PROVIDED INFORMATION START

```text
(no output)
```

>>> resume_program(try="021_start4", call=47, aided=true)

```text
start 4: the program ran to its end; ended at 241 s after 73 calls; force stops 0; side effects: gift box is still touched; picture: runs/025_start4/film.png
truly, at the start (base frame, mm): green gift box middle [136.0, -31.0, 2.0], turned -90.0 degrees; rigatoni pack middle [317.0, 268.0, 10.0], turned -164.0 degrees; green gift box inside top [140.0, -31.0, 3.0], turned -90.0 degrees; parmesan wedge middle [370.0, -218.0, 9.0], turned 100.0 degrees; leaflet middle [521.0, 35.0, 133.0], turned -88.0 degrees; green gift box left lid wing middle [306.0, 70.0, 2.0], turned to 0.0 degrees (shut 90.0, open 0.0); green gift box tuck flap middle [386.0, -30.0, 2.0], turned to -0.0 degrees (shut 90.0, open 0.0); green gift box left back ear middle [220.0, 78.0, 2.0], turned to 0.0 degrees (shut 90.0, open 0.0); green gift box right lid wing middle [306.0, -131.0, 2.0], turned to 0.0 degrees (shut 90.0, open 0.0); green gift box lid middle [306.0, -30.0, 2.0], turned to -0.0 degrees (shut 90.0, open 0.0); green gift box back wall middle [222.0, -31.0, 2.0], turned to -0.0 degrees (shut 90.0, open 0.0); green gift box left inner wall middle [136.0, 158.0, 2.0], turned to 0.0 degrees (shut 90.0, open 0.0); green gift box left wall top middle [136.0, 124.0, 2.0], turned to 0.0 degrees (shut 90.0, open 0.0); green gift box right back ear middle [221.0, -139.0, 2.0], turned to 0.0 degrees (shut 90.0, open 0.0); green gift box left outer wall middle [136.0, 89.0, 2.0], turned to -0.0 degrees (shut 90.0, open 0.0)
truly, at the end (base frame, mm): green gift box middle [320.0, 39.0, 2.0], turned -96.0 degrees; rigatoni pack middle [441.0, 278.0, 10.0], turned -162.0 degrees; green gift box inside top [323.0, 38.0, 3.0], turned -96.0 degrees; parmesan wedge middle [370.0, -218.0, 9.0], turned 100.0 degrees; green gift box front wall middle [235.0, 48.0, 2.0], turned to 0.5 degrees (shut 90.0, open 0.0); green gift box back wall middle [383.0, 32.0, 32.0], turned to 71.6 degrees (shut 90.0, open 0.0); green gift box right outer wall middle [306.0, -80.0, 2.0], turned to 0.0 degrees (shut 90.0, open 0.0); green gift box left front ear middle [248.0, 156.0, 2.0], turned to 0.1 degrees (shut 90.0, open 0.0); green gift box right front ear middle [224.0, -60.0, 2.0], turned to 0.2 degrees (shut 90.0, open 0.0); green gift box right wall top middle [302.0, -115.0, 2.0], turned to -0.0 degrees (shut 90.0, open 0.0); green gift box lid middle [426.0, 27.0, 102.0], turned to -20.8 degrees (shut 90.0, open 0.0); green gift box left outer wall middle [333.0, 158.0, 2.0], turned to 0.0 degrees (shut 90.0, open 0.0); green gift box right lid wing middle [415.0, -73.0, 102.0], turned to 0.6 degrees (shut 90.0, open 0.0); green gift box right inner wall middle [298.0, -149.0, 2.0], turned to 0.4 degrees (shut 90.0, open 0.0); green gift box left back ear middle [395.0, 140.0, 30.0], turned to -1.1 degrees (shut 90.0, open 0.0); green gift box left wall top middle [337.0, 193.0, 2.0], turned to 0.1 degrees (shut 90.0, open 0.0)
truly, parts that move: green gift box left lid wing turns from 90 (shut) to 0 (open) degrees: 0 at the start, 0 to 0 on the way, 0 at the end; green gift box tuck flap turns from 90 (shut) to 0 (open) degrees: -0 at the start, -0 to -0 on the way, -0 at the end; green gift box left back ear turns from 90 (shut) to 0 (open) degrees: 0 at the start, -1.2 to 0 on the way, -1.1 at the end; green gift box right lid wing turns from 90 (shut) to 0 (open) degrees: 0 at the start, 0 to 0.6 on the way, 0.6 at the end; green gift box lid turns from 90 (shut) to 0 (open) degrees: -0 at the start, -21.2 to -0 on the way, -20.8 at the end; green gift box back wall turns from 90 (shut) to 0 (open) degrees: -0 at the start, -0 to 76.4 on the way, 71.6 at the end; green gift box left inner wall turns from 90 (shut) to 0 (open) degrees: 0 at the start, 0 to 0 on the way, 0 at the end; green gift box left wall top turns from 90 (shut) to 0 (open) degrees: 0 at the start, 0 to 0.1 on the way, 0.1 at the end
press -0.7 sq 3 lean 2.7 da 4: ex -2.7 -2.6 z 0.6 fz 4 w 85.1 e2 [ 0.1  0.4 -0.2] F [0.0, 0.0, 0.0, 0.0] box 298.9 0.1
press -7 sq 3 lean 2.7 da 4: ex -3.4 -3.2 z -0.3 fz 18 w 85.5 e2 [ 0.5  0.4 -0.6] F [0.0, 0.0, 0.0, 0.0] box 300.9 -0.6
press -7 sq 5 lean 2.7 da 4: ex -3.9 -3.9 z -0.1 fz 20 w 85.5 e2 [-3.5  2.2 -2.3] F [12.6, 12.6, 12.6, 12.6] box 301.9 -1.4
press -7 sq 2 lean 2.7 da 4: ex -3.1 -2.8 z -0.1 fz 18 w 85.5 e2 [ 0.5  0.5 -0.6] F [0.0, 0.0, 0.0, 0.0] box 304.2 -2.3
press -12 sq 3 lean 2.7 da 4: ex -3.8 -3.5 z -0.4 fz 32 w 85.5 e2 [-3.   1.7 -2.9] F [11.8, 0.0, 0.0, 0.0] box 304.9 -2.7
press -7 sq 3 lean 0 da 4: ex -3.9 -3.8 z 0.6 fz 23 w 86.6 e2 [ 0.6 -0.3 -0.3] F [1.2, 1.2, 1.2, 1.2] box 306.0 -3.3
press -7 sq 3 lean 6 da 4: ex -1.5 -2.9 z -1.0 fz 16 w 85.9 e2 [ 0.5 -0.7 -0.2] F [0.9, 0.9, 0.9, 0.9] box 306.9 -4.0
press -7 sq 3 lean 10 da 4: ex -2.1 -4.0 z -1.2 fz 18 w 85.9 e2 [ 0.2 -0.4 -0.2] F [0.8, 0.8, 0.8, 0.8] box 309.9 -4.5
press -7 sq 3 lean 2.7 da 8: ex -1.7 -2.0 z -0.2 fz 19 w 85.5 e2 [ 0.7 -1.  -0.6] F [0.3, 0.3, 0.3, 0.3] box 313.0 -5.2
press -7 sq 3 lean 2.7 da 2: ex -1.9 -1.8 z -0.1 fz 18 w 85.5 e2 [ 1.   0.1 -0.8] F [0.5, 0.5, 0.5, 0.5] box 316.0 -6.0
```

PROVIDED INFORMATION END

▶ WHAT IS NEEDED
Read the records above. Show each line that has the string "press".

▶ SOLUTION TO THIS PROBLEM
press -0.7 sq 3 lean 2.7 da 4: ex -2.7 -2.6 z 0.6 fz 4 w 85.1 e2 [ 0.1  0.4 -0.2] F [0.0, 0.0, 0.0, 0.0] box 298.9 0.1
press -7 sq 3 lean 2.7 da 4: ex -3.4 -3.2 z -0.3 fz 18 w 85.5 e2 [ 0.5  0.4 -0.6] F [0.0, 0.0, 0.0, 0.0] box 300.9 -0.6
press -7 sq 5 lean 2.7 da 4: ex -3.9 -3.9 z -0.1 fz 20 w 85.5 e2 [-3.5  2.2 -2.3] F [12.6, 12.6, 12.6, 12.6] box 301.9 -1.4
press -7 sq 2 lean 2.7 da 4: ex -3.1 -2.8 z -0.1 fz 18 w 85.5 e2 [ 0.5  0.5 -0.6] F [0.0, 0.0, 0.0, 0.0] box 304.2 -2.3
press -12 sq 3 lean 2.7 da 4: ex -3.8 -3.5 z -0.4 fz 32 w 85.5 e2 [-3.   1.7 -2.9] F [11.8, 0.0, 0.0, 0.0] box 304.9 -2.7
press -7 sq 3 lean 0 da 4: ex -3.9 -3.8 z 0.6 fz 23 w 86.6 e2 [ 0.6 -0.3 -0.3] F [1.2, 1.2, 1.2, 1.2] box 306.0 -3.3
press -7 sq 3 lean 6 da 4: ex -1.5 -2.9 z -1.0 fz 16 w 85.9 e2 [ 0.5 -0.7 -0.2] F [0.9, 0.9, 0.9, 0.9] box 306.9 -4.0
press -7 sq 3 lean 10 da 4: ex -2.1 -4.0 z -1.2 fz 18 w 85.9 e2 [ 0.2 -0.4 -0.2] F [0.8, 0.8, 0.8, 0.8] box 309.9 -4.5
press -7 sq 3 lean 2.7 da 8: ex -1.7 -2.0 z -0.2 fz 19 w 85.5 e2 [ 0.7 -1.  -0.6] F [0.3, 0.3, 0.3, 0.3] box 313.0 -5.2
press -7 sq 3 lean 2.7 da 2: ex -1.9 -1.8 z -0.1 fz 18 w 85.5 e2 [ 1.   0.1 -0.8] F [0.5, 0.5, 0.5, 0.5] box 316.0 -6.0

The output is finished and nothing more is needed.